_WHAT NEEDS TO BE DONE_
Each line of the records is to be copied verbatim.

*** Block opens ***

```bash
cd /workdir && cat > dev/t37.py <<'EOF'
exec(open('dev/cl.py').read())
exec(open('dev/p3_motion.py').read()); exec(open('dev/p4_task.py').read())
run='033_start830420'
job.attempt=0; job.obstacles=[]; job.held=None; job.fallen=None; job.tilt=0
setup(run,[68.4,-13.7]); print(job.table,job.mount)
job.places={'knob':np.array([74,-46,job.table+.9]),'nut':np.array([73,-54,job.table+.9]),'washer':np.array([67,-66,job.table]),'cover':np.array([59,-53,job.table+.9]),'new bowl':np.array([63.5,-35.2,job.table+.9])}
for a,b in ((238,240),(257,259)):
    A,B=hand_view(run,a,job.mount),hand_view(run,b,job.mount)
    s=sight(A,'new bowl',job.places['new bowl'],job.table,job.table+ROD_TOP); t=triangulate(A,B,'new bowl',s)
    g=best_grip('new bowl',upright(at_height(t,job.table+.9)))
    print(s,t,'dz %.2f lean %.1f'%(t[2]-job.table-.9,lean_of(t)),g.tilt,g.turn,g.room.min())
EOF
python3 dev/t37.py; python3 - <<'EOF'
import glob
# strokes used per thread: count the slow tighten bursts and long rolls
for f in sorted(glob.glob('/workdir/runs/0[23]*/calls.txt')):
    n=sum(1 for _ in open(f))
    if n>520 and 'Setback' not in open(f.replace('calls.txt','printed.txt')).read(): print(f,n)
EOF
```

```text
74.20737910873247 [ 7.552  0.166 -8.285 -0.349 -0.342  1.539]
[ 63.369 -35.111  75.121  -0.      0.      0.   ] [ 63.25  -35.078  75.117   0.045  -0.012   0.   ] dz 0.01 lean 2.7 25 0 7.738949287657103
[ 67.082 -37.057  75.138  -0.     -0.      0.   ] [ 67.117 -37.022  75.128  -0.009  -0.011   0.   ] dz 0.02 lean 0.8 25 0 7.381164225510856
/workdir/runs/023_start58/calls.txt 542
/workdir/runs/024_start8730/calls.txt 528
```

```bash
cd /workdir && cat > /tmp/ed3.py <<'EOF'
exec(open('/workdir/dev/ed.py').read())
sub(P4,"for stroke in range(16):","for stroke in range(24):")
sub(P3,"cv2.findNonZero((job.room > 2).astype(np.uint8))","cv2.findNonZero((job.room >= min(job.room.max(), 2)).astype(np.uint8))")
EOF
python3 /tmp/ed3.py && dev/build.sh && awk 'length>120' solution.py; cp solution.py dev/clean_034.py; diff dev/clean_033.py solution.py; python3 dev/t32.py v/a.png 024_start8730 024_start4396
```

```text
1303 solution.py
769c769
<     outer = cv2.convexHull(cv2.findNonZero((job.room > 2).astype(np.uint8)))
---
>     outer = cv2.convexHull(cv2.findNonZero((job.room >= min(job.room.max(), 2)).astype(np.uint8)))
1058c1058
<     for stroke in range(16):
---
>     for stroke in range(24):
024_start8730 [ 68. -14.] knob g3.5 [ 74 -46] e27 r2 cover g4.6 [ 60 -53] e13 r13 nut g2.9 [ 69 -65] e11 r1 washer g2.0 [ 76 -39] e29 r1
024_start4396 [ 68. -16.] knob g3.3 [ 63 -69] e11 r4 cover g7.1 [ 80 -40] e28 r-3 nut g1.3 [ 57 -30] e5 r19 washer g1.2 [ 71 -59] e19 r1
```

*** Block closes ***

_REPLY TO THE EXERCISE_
```bash
cd /workdir && cat > dev/t37.py <<'EOF'
exec(open('dev/cl.py').read())
exec(open('dev/p3_motion.py').read()); exec(open('dev/p4_task.py').read())
run='033_start830420'
job.attempt=0; job.obstacles=[]; job.held=None; job.fallen=None; job.tilt=0
setup(run,[68.4,-13.7]); print(job.table,job.mount)
job.places={'knob':np.array([74,-46,job.table+.9]),'nut':np.array([73,-54,job.table+.9]),'washer':np.array([67,-66,job.table]),'cover':np.array([59,-53,job.table+.9]),'new bowl':np.array([63.5,-35.2,job.table+.9])}
for a,b in ((238,240),(257,259)):
    A,B=hand_view(run,a,job.mount),hand_view(run,b,job.mount)
    s=sight(A,'new bowl',job.places['new bowl'],job.table,job.table+ROD_TOP); t=triangulate(A,B,'new bowl',s)
    g=best_grip('new bowl',upright(at_height(t,job.table+.9)))
    print(s,t,'dz %.2f lean %.1f'%(t[2]-job.table-.9,lean_of(t)),g.tilt,g.turn,g.room.min())
EOF
python3 dev/t37.py; python3 - <<'EOF'
import glob
# strokes used per thread: count the slow tighten bursts and long rolls
for f in sorted(glob.glob('/workdir/runs/0[23]*/calls.txt')):
    n=sum(1 for _ in open(f))
    if n>520 and 'Setback' not in open(f.replace('calls.txt','printed.txt')).read(): print(f,n)
EOF
```

```text
74.20737910873247 [ 7.552  0.166 -8.285 -0.349 -0.342  1.539]
[ 63.369 -35.111  75.121  -0.      0.      0.   ] [ 63.25  -35.078  75.117   0.045  -0.012   0.   ] dz 0.01 lean 2.7 25 0 7.738949287657103
[ 67.082 -37.057  75.138  -0.     -0.      0.   ] [ 67.117 -37.022  75.128  -0.009  -0.011   0.   ] dz 0.02 lean 0.8 25 0 7.381164225510856
/workdir/runs/023_start58/calls.txt 542
/workdir/runs/024_start8730/calls.txt 528
```

```bash
cd /workdir && cat > /tmp/ed3.py <<'EOF'
exec(open('/workdir/dev/ed.py').read())
sub(P4,"for stroke in range(16):","for stroke in range(24):")
sub(P3,"cv2.findNonZero((job.room > 2).astype(np.uint8))","cv2.findNonZero((job.room >= min(job.room.max(), 2)).astype(np.uint8))")
EOF
python3 /tmp/ed3.py && dev/build.sh && awk 'length>120' solution.py; cp solution.py dev/clean_034.py; diff dev/clean_033.py solution.py; python3 dev/t32.py v/a.png 024_start8730 024_start4396
```

```text
1303 solution.py
769c769
<     outer = cv2.convexHull(cv2.findNonZero((job.room > 2).astype(np.uint8)))
---
>     outer = cv2.convexHull(cv2.findNonZero((job.room >= min(job.room.max(), 2)).astype(np.uint8)))
1058c1058
<     for stroke in range(16):
---
>     for stroke in range(24):
024_start8730 [ 68. -14.] knob g3.5 [ 74 -46] e27 r2 cover g4.6 [ 60 -53] e13 r13 nut g2.9 [ 69 -65] e11 r1 washer g2.0 [ 76 -39] e29 r1
024_start4396 [ 68. -16.] knob g3.3 [ 63 -69] e11 r4 cover g7.1 [ 80 -40] e28 r-3 nut g1.3 [ 57 -30] e5 r19 washer g1.2 [ 71 -59] e19 r1
```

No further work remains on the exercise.